Tom let himself think back to the early sixties. “I remember Frank, all right.”
“Nothing good to say, though? Even now?”
“We were more different than alike.”
Forrest grinned again. “No doubt about that.” He raised his hand and tapped his forefinger hard on Tom’s forehead. “I’d hate to have to hurt you, Doc. I really would. I remember you giving me my football physicals back in the day. But if you and your boy can’t straighten out that Masters cunt before she goes too far . . . she’s gonna pull the same train Viola Turner did back in ’68. Only she won’t come out of it alive.”

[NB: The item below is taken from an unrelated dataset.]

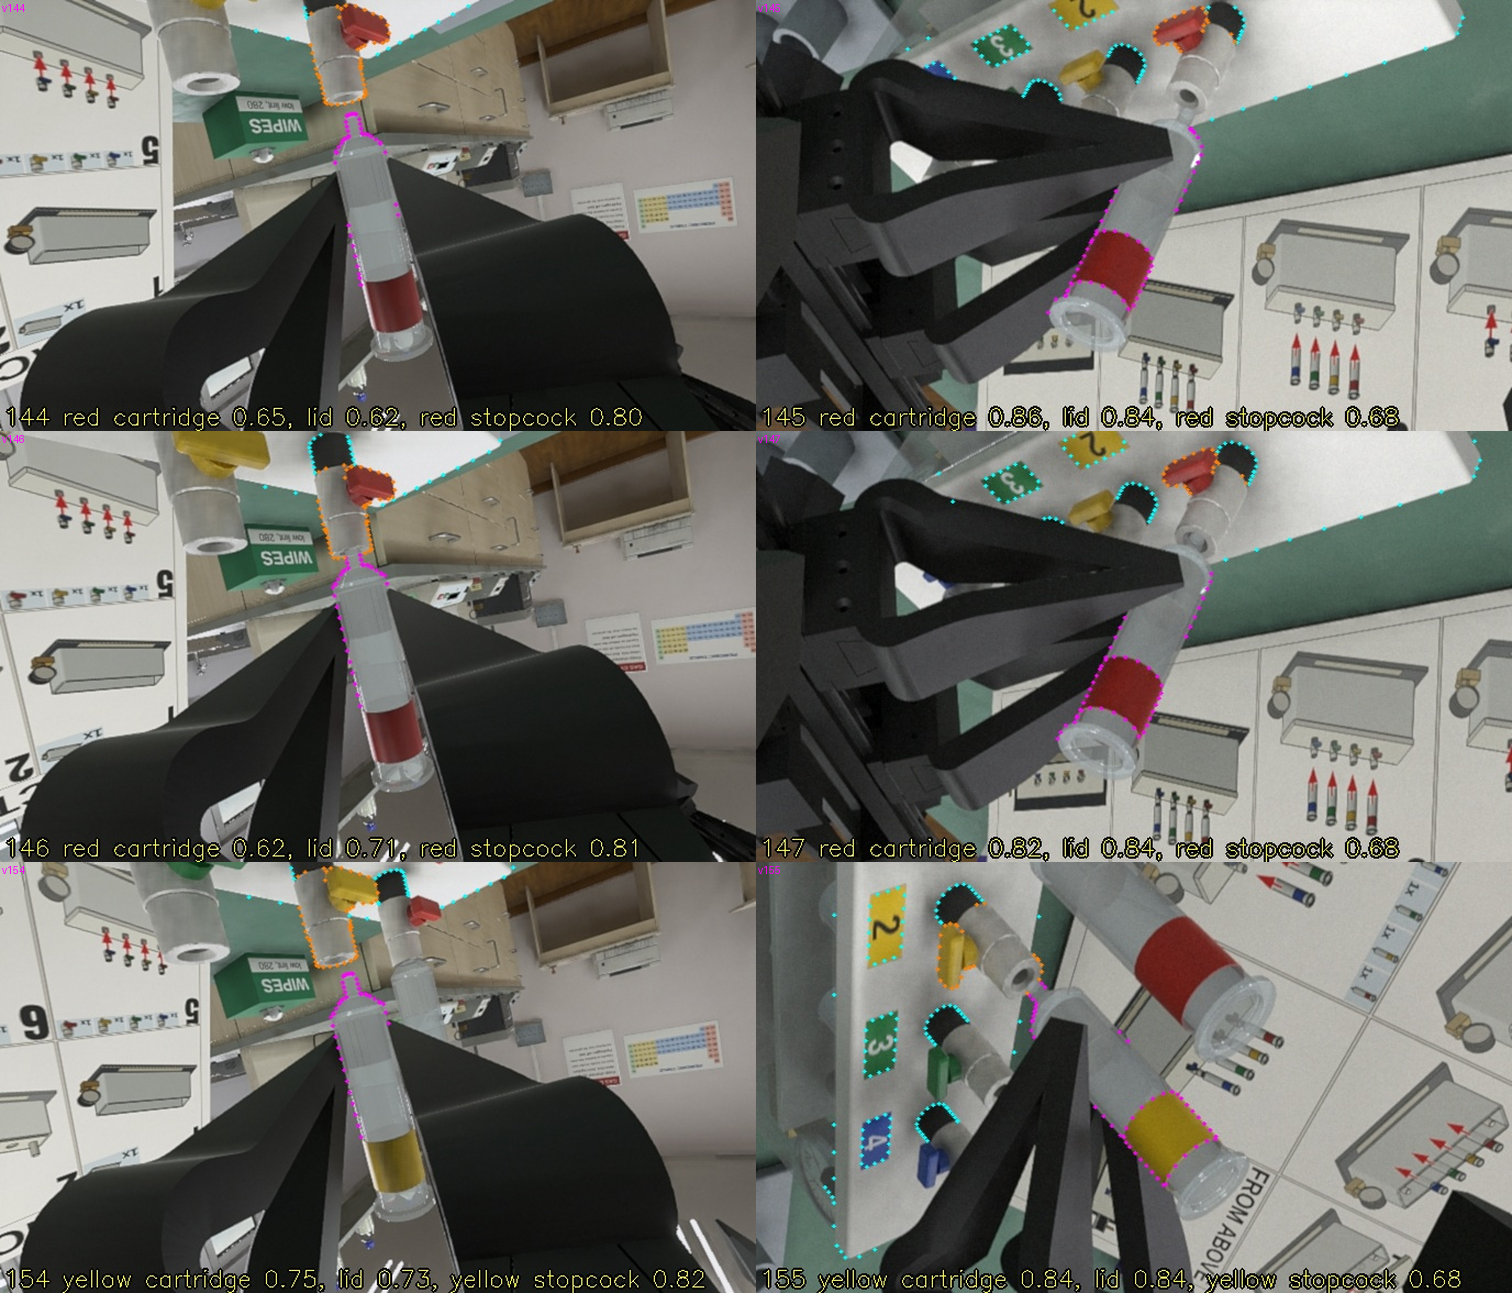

While Tom tried to suppress his memory of Viola’s wrecked state after those events, Knox signaled through the chopper’s wide hatch. “Let’s get him out!”
Three masked SWAT team members clambered through the hatch. Forrest moved aside so they could slide Tom onto a stretcher. They lifted him easily, then manhandled him through the door and out under the starry sky.
Tom smelled the stink of old crude oil and the sticky mud some men called gumbo. Turning his head to the right, he saw the long black arm of a pumping unit rising and falling like a black bird drinking from a puddle, the cyclic hum of its engine strangely comforting in the dark.
“Oil field,” he murmured, as the men carried him through the night.
“Yep,” Forrest said from above him. “Brody Royal owned this land, but he won’t have much use for it now. There’s an old well-checker’s shack through the trees. I was going to leave you there, but considering your present condition, I think we’ll give you the better alternative.”
Tom followed Knox’s pointing hand.
Parked in the dark about forty yards from the well was Walt Garrity’s silver Roadtrek van. They must have sent someone to collect it from Drew’s lake house garage.
“Where’s Walt?” Tom asked.
“I was hoping you could tell me that.”
Tom shook his head. “I lost touch with him a long time ago.”